Distribution of Zn in cross-sections examined using NanoSIMS and µ-XRF

Next, the distribution of Zn was examined in cross-sections (1 µm thick) using NanoSIMS in order to obtain information at a subcellular level. We examined both a control and a leaf exposed to ZnSO4 for 6 h. By comparing with the control (Fig. S2), for the leaf exposed to ZnSO4 for 6 h, it was found that the entire abaxial surface contained elevated concentrations of Zn. It appeared that Zn had moved across the entire leaf surface rather than only at specific locations (such as stomata). Indeed, Zn appeared to have penetrated through the entire cuticle area underneath the Zn droplet (Fig. 4). Of particular importance, there was no marked accumulation of Zn within the stomatal cavity and surrounding cells, indicating that there did not appear to be preferential movement of Zn through the stomata (compare Fig. 4C, D and Fig. 4E, F). In addition, where the epidermis connected with the palisade cells, Zn accumulated primarily within the epidermal cell walls (Fig. 4A, B).

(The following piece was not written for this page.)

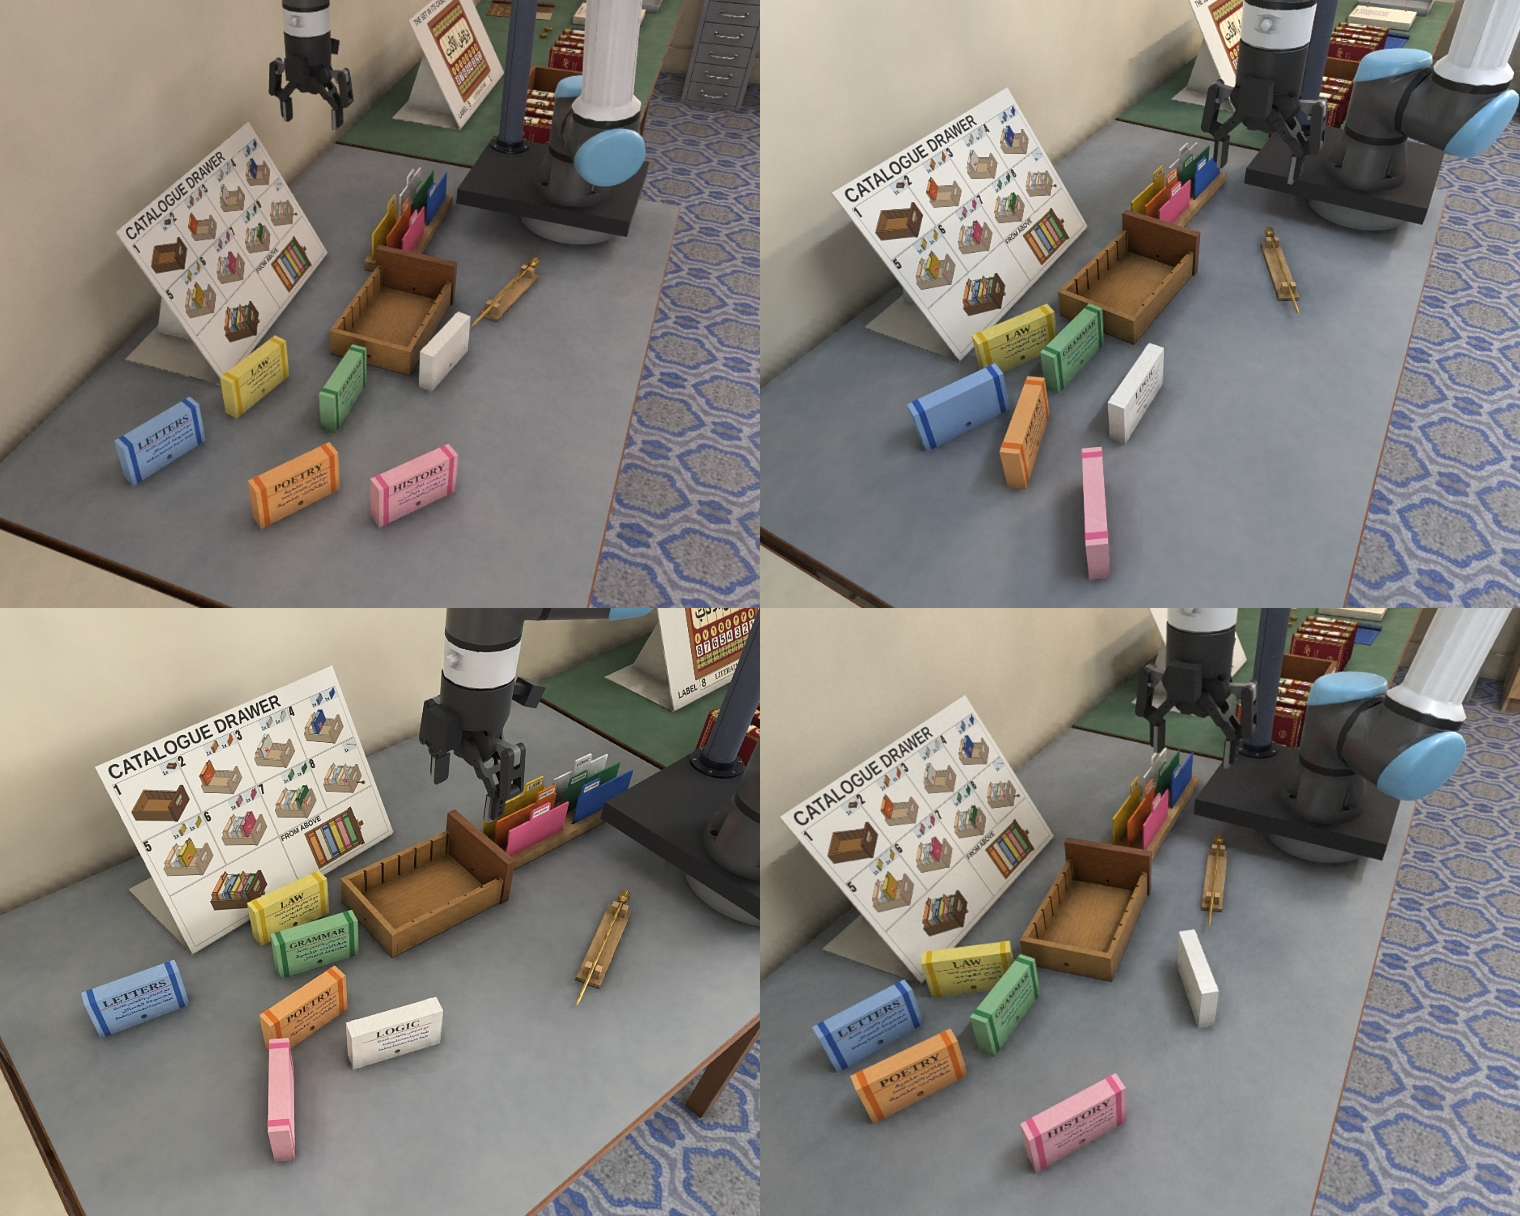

In contrast, where the epidermis connected with vascular tissues, Zn was observed to not only accumulate in the cell walls of the epidermal cells, but also in the cell walls of the vascular cells (Fig. 4A, B, I, J). Unfortunately, we were only able to examine a small area using NanoSIMS, and the analyses did not include any NGTs.

Fig. 4.

Fig. 4.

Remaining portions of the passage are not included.